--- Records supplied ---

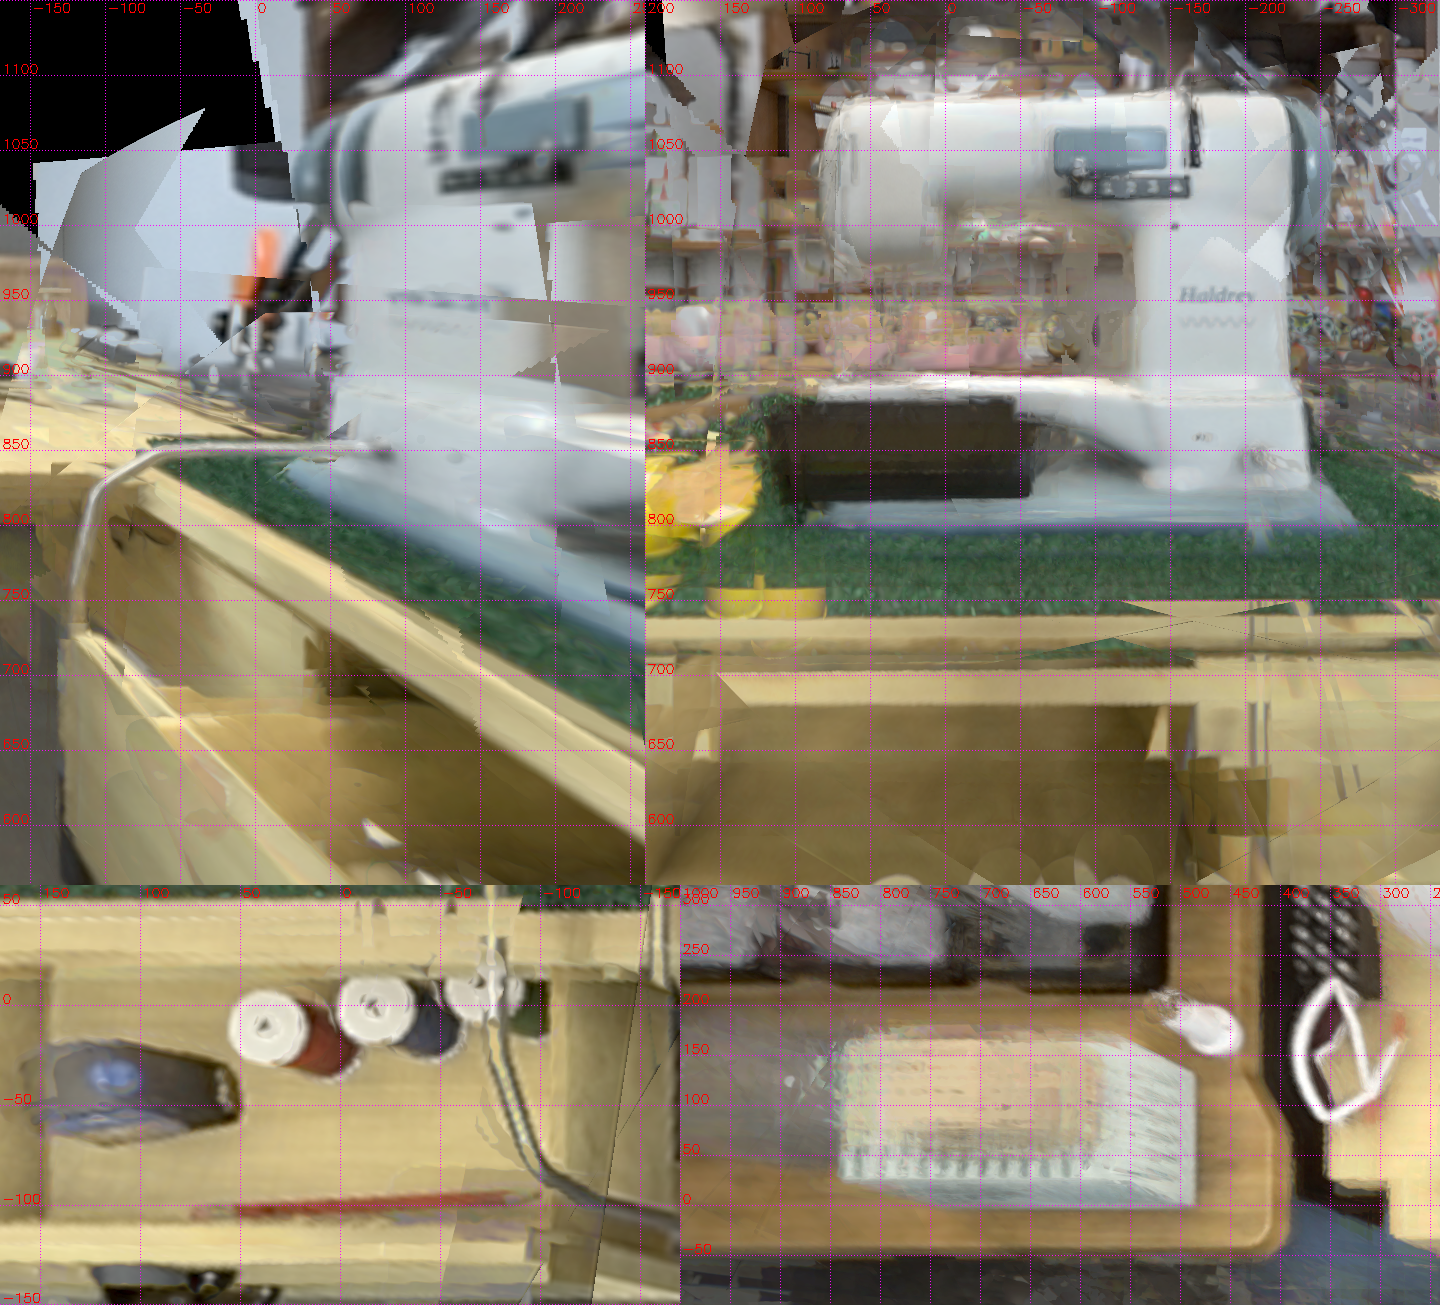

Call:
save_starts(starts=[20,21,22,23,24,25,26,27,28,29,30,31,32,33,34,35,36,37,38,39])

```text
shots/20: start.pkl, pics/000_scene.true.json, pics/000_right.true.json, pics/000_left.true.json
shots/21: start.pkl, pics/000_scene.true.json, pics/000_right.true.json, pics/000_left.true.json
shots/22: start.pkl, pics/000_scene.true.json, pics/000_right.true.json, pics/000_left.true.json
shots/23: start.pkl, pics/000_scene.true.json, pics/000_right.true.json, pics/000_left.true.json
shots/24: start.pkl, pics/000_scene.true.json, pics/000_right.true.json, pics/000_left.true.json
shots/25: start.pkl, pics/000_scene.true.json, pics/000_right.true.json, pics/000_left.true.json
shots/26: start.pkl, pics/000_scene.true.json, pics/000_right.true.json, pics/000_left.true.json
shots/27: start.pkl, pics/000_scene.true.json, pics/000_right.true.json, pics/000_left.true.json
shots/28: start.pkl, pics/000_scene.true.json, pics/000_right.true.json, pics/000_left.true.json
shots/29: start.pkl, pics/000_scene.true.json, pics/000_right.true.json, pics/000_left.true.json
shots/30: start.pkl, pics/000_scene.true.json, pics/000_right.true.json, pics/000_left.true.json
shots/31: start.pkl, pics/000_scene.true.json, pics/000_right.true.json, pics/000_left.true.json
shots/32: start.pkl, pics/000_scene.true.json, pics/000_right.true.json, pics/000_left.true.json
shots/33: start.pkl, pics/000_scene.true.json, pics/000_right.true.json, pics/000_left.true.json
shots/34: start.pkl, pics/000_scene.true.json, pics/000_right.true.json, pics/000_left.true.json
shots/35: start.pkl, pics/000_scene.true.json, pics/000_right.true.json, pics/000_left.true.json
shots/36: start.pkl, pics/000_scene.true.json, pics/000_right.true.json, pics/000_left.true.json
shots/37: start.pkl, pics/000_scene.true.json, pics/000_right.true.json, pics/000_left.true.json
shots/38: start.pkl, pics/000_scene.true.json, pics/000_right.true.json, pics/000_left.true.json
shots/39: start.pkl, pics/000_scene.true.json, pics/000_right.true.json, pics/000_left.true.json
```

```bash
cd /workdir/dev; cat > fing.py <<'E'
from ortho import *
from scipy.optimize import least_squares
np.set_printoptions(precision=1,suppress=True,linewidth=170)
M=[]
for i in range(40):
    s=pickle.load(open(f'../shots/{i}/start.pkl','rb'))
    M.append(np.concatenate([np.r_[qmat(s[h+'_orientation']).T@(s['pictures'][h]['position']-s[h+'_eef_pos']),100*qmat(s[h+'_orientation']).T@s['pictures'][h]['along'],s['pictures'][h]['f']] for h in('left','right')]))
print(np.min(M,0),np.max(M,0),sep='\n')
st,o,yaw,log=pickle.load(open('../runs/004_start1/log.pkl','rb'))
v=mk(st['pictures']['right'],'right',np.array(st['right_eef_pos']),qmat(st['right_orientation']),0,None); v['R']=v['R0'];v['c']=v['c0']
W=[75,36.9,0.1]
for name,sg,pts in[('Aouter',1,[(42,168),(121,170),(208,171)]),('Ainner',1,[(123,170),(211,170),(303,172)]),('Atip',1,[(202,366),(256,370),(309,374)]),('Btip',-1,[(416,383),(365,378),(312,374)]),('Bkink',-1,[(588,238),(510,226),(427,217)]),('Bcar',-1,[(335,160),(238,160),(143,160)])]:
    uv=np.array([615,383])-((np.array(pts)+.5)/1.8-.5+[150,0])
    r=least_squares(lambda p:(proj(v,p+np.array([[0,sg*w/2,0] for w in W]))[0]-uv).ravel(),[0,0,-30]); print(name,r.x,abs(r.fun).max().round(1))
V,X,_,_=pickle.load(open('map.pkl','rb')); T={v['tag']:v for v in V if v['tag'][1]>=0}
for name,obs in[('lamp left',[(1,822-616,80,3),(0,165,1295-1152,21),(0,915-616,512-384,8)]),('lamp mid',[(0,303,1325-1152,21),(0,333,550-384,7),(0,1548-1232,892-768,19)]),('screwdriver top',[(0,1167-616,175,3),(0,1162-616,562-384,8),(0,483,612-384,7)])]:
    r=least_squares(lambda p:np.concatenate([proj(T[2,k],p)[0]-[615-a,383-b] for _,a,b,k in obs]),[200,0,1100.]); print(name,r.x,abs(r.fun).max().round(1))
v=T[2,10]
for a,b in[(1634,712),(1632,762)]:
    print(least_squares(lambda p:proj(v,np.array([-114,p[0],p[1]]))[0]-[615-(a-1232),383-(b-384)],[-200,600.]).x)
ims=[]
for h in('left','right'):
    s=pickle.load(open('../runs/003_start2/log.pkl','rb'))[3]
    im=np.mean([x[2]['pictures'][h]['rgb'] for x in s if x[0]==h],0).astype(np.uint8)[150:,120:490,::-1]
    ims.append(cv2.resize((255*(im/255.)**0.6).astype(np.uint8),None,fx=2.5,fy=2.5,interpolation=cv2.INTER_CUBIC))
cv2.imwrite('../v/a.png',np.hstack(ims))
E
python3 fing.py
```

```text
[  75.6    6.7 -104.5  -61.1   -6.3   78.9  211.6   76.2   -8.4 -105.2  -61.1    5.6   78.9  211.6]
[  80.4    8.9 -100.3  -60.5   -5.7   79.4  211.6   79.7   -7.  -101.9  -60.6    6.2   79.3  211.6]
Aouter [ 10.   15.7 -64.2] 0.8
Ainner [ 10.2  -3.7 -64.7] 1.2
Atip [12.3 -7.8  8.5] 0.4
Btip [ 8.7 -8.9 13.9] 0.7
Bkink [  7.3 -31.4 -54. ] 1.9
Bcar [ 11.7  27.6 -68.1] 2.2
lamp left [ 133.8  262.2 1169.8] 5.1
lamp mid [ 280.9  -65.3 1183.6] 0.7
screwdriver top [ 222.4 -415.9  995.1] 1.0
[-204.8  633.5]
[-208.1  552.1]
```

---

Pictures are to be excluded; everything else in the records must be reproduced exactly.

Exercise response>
Call:
save_starts(starts=[20,21,22,23,24,25,26,27,28,29,30,31,32,33,34,35,36,37,38,39])

```text
shots/20: start.pkl, pics/000_scene.true.json, pics/000_right.true.json, pics/000_left.true.json
shots/21: start.pkl, pics/000_scene.true.json, pics/000_right.true.json, pics/000_left.true.json
shots/22: start.pkl, pics/000_scene.true.json, pics/000_right.true.json, pics/000_left.true.json
shots/23: start.pkl, pics/000_scene.true.json, pics/000_right.true.json, pics/000_left.true.json
shots/24: start.pkl, pics/000_scene.true.json, pics/000_right.true.json, pics/000_left.true.json
shots/25: start.pkl, pics/000_scene.true.json, pics/000_right.true.json, pics/000_left.true.json
shots/26: start.pkl, pics/000_scene.true.json, pics/000_right.true.json, pics/000_left.true.json
shots/27: start.pkl, pics/000_scene.true.json, pics/000_right.true.json, pics/000_left.true.json
shots/28: start.pkl, pics/000_scene.true.json, pics/000_right.true.json, pics/000_left.true.json
shots/29: start.pkl, pics/000_scene.true.json, pics/000_right.true.json, pics/000_left.true.json
shots/30: start.pkl, pics/000_scene.true.json, pics/000_right.true.json, pics/000_left.true.json
shots/31: start.pkl, pics/000_scene.true.json, pics/000_right.true.json, pics/000_left.true.json
shots/32: start.pkl, pics/000_scene.true.json, pics/000_right.true.json, pics/000_left.true.json
shots/33: start.pkl, pics/000_scene.true.json, pics/000_right.true.json, pics/000_left.true.json
shots/34: start.pkl, pics/000_scene.true.json, pics/000_right.true.json, pics/000_left.true.json
shots/35: start.pkl, pics/000_scene.true.json, pics/000_right.true.json, pics/000_left.true.json
shots/36: start.pkl, pics/000_scene.true.json, pics/000_right.true.json, pics/000_left.true.json
shots/37: start.pkl, pics/000_scene.true.json, pics/000_right.true.json, pics/000_left.true.json
shots/38: start.pkl, pics/000_scene.true.json, pics/000_right.true.json, pics/000_left.true.json
shots/39: start.pkl, pics/000_scene.true.json, pics/000_right.true.json, pics/000_left.true.json
```

```bash
cd /workdir/dev; cat > fing.py <<'E'
from ortho import *
from scipy.optimize import least_squares
np.set_printoptions(precision=1,suppress=True,linewidth=170)
M=[]
for i in range(40):
    s=pickle.load(open(f'../shots/{i}/start.pkl','rb'))
    M.append(np.concatenate([np.r_[qmat(s[h+'_orientation']).T@(s['pictures'][h]['position']-s[h+'_eef_pos']),100*qmat(s[h+'_orientation']).T@s['pictures'][h]['along'],s['pictures'][h]['f']] for h in('left','right')]))
print(np.min(M,0),np.max(M,0),sep='\n')
st,o,yaw,log=pickle.load(open('../runs/004_start1/log.pkl','rb'))
v=mk(st['pictures']['right'],'right',np.array(st['right_eef_pos']),qmat(st['right_orientation']),0,None); v['R']=v['R0'];v['c']=v['c0']
W=[75,36.9,0.1]
for name,sg,pts in[('Aouter',1,[(42,168),(121,170),(208,171)]),('Ainner',1,[(123,170),(211,170),(303,172)]),('Atip',1,[(202,366),(256,370),(309,374)]),('Btip',-1,[(416,383),(365,378),(312,374)]),('Bkink',-1,[(588,238),(510,226),(427,217)]),('Bcar',-1,[(335,160),(238,160),(143,160)])]:
    uv=np.array([615,383])-((np.array(pts)+.5)/1.8-.5+[150,0])
    r=least_squares(lambda p:(proj(v,p+np.array([[0,sg*w/2,0] for w in W]))[0]-uv).ravel(),[0,0,-30]); print(name,r.x,abs(r.fun).max().round(1))
V,X,_,_=pickle.load(open('map.pkl','rb')); T={v['tag']:v for v in V if v['tag'][1]>=0}
for name,obs in[('lamp left',[(1,822-616,80,3),(0,165,1295-1152,21),(0,915-616,512-384,8)]),('lamp mid',[(0,303,1325-1152,21),(0,333,550-384,7),(0,1548-1232,892-768,19)]),('screwdriver top',[(0,1167-616,175,3),(0,1162-616,562-384,8),(0,483,612-384,7)])]:
    r=least_squares(lambda p:np.concatenate([proj(T[2,k],p)[0]-[615-a,383-b] for _,a,b,k in obs]),[200,0,1100.]); print(name,r.x,abs(r.fun).max().round(1))
v=T[2,10]
for a,b in[(1634,712),(1632,762)]:
    print(least_squares(lambda p:proj(v,np.array([-114,p[0],p[1]]))[0]-[615-(a-1232),383-(b-384)],[-200,600.]).x)
ims=[]
for h in('left','right'):
    s=pickle.load(open('../runs/003_start2/log.pkl','rb'))[3]
    im=np.mean([x[2]['pictures'][h]['rgb'] for x in s if x[0]==h],0).astype(np.uint8)[150:,120:490,::-1]
    ims.append(cv2.resize((255*(im/255.)**0.6).astype(np.uint8),None,fx=2.5,fy=2.5,interpolation=cv2.INTER_CUBIC))
cv2.imwrite('../v/a.png',np.hstack(ims))
E
python3 fing.py
```

```text
[  75.6    6.7 -104.5  -61.1   -6.3   78.9  211.6   76.2   -8.4 -105.2  -61.1    5.6   78.9  211.6]
[  80.4    8.9 -100.3  -60.5   -5.7   79.4  211.6   79.7   -7.  -101.9  -60.6    6.2   79.3  211.6]
Aouter [ 10.   15.7 -64.2] 0.8
Ainner [ 10.2  -3.7 -64.7] 1.2
Atip [12.3 -7.8  8.5] 0.4
Btip [ 8.7 -8.9 13.9] 0.7
Bkink [  7.3 -31.4 -54. ] 1.9
Bcar [ 11.7  27.6 -68.1] 2.2
lamp left [ 133.8  262.2 1169.8] 5.1
lamp mid [ 280.9  -65.3 1183.6] 0.7
screwdriver top [ 222.4 -415.9  995.1] 1.0
[-204.8  633.5]
[-208.1  552.1]
```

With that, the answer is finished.